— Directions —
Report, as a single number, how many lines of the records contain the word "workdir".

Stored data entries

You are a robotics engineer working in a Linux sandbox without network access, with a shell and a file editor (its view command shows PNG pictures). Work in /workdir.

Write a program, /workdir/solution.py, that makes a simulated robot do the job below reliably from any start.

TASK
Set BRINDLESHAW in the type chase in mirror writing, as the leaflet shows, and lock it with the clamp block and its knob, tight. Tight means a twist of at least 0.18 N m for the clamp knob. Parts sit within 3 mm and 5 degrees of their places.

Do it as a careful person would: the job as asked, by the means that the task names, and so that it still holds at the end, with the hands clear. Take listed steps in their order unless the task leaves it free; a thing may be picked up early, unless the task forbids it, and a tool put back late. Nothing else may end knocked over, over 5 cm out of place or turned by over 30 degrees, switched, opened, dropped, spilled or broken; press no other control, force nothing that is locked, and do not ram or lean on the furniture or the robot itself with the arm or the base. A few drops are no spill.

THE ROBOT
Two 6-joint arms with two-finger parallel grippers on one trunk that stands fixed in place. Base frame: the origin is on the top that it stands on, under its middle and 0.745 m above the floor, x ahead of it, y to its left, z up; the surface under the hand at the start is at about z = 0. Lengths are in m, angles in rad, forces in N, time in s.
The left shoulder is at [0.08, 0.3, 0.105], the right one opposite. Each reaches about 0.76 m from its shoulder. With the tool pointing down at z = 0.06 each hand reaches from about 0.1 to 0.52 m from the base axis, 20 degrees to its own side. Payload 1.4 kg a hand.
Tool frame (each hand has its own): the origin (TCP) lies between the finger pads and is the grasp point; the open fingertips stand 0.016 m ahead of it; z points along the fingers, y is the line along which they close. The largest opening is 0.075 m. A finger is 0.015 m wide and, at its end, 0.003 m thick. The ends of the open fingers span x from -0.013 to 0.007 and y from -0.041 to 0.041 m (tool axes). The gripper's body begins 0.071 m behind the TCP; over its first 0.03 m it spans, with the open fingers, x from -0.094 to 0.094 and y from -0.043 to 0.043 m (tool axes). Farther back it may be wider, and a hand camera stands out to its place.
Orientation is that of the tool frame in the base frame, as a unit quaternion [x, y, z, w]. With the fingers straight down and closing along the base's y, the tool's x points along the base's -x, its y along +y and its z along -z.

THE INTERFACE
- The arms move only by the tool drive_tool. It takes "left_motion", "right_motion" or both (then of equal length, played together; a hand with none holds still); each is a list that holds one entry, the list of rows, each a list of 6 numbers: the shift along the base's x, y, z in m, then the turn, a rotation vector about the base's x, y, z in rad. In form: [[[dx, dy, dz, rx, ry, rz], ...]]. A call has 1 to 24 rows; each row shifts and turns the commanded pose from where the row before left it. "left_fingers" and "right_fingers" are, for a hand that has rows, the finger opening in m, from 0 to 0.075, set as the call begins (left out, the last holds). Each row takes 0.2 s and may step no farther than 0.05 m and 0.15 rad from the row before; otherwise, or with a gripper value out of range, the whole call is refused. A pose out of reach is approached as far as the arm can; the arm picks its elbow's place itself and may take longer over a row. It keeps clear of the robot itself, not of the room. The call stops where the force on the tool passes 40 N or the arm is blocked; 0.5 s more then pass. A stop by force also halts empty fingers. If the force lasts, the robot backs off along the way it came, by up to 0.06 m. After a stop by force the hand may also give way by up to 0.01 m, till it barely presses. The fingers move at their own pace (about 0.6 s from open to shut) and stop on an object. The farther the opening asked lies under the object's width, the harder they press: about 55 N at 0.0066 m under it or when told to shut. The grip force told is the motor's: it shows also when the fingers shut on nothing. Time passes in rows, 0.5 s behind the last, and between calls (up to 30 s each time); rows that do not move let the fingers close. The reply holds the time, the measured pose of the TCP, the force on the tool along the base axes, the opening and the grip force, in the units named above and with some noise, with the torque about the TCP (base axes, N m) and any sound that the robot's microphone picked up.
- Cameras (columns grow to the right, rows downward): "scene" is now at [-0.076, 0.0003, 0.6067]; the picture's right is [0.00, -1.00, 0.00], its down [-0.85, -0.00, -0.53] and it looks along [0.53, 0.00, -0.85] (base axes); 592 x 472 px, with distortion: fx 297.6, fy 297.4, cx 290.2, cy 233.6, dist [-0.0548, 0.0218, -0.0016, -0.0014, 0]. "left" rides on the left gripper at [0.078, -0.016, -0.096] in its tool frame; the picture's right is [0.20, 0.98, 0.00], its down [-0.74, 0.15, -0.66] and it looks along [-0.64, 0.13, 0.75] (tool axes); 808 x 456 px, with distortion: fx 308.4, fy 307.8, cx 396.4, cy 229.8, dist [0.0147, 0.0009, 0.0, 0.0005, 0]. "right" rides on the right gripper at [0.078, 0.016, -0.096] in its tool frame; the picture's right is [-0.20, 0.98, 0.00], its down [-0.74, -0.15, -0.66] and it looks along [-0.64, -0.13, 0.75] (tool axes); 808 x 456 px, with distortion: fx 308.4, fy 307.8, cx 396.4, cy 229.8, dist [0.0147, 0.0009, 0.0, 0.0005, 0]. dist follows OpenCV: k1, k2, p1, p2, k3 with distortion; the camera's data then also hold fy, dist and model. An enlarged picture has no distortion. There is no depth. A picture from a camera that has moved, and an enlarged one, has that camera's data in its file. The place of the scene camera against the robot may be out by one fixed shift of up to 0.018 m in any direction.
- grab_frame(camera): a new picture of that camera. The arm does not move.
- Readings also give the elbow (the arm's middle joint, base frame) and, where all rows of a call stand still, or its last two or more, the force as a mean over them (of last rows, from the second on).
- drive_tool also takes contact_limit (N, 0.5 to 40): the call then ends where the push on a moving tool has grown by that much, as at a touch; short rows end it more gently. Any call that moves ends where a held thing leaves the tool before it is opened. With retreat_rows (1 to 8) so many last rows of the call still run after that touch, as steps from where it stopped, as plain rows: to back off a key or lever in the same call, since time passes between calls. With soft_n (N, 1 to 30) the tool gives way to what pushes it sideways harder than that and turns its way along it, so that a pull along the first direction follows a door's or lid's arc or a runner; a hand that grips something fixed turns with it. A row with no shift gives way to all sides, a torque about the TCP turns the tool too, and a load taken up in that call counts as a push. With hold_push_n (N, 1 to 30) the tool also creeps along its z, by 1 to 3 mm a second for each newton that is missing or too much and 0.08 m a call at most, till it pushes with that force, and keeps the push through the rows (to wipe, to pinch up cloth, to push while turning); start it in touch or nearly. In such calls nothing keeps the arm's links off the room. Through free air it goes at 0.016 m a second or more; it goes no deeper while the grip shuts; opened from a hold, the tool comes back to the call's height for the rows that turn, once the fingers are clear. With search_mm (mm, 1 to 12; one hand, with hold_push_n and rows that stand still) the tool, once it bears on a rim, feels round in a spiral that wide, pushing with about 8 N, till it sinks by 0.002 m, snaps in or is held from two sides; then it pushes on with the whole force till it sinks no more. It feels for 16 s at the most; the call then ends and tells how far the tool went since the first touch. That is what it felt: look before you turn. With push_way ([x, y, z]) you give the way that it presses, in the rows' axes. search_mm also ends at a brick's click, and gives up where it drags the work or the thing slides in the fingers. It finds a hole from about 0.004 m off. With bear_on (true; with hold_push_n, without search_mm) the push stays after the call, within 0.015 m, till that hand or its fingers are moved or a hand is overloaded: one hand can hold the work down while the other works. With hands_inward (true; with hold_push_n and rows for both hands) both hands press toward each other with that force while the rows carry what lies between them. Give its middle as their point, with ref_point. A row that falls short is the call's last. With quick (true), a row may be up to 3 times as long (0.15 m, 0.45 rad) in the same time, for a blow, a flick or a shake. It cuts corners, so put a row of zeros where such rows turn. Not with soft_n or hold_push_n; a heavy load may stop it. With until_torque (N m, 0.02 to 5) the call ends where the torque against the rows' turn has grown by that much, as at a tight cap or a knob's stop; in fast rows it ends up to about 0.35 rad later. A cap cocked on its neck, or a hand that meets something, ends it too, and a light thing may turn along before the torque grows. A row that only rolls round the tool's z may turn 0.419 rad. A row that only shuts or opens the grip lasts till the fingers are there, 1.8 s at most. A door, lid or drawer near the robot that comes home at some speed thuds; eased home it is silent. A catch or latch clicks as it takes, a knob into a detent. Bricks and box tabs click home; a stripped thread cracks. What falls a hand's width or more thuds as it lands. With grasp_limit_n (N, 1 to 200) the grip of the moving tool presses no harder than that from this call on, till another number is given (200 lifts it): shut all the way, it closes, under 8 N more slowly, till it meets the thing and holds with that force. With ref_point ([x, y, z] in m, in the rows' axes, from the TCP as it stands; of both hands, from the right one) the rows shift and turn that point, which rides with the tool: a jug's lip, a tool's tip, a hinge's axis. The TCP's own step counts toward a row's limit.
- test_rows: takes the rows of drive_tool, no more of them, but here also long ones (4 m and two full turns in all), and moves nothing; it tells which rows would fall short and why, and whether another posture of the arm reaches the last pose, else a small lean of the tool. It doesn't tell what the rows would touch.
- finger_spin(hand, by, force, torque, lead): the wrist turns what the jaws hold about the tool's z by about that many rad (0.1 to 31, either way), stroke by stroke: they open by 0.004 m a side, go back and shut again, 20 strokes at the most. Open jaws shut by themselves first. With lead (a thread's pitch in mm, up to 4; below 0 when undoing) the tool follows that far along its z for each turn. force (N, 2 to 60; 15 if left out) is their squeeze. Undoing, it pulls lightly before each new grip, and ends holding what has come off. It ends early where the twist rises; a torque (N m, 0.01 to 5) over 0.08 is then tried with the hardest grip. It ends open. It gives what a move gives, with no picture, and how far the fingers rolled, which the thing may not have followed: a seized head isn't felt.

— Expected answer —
2